13 thoughts on “What I’ve Been Reading Lately: 7 Quick Book Reviews

  1. I liked The Little Lady Agency too- haven’t read the sequel but wondered where the author would even go with it since the first wrapped up nice and tidy.

  2. Kim John Payne talks about kids and their quirks, too, in Simplicity Parenting. Kids *are* quirky. I’ve never read any Waugh. Fr. Barron talks about him all the time, it seems.

  3. Hey Laura, what’s up? Interesting thing about Cather’s book (that I find many people don’t know) is that it’s really a work of historical fiction (of a very unique kind). It’s not necessary to know this in order to appreciate the novel, because its character development and its atmosphere of “time-and-place” are evocative on their own. But the striking thing is that almost everything in the book is based on the lives of Jean-Baptiste Lamy, founding archbishop of Santa Fe, and his friend Joseph Machebeuf, who went on (just like in the story) to found what is now the archdiocese of Denver. Willa Cather uses the setting of this frontier mission to build a story of a friendship between two very different men and “paint” the physical and human “landscape” of the American Southwest as it first began to exist. I’ve read some of the real history of the French missionary bishops and the southwest, and it has only enriched my appreciation of this remarkable novel and Cather’s literary artistry. Ah, we should talk about this sometime! Willa Cather is still underrated. All her works are good, and in addition to Death Comes to the Abp there are a couple others that are exceptional. 🙂

  4. #6 and #7: gotta add to my to read list. And I felt the same about #4. You can make a book “relatable” without writing in the same style as you compose a Facebook status or blog post. But ultimately, it was very helpful when I did my Whole30. I’m trying to eat more paleo now as a result, however it’s tough because I’m not forcing my whole family on this diet and it’s tiresome to always make separate things. So I’ve greatly reduced the amount of certain foods I eat and I just don’t stress if certain ingredients sometimes work their way into my diet occasionally.

    • I have the same issue w/ preparing different things b/c getting my eldest to eat paleo is a fool’s errand. But I’m often making different food for her anyway. So preparing two separate meals each time is not so different from what we’re doing now. . . . Fortunately my husband is always up for whatever healthy-eating plan I want to try.

  5. The Waugh novel sounds interesting! I’ve only read Brideshead and have been curious about his other books (and have heard they’re not as goo). I will have to check it out!
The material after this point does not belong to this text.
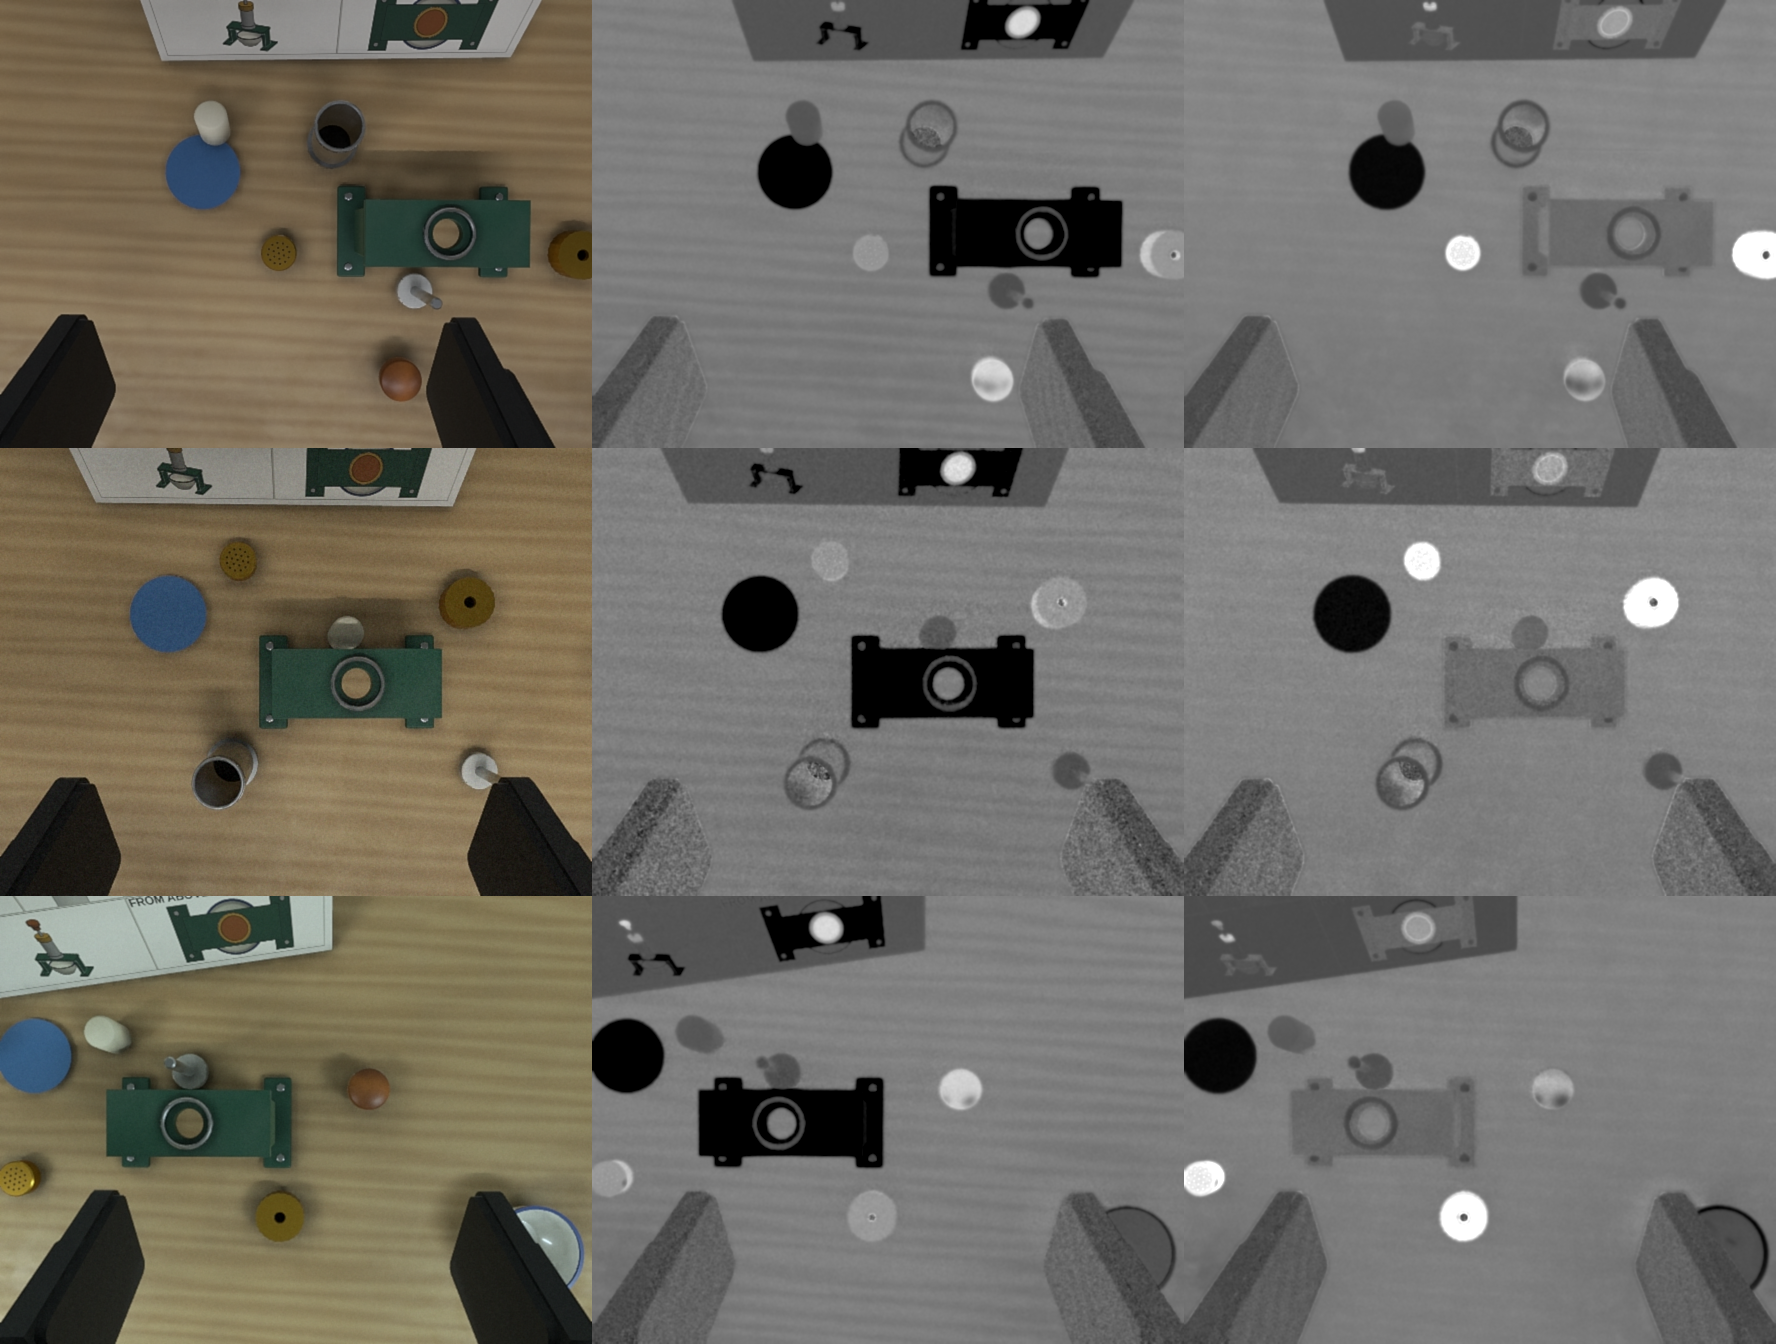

  6. I really liked Death Comes for the Archbishop too! It’s been a while, now, but one thing I loved was how the scenery is so vividly described. One of the beautiful passages that stuck in my mind then was the one about the old poor bond woman kneeling before the Virgin Mary and how the priest was reflecting on what it meant that there was a Divine Woman in Heaven that knows what we suffer, and how much the old especially need the tenderness of a Kind Woman when the world is so cruel. . . .
    Thanks for your book reviews! I wish I read as much as you!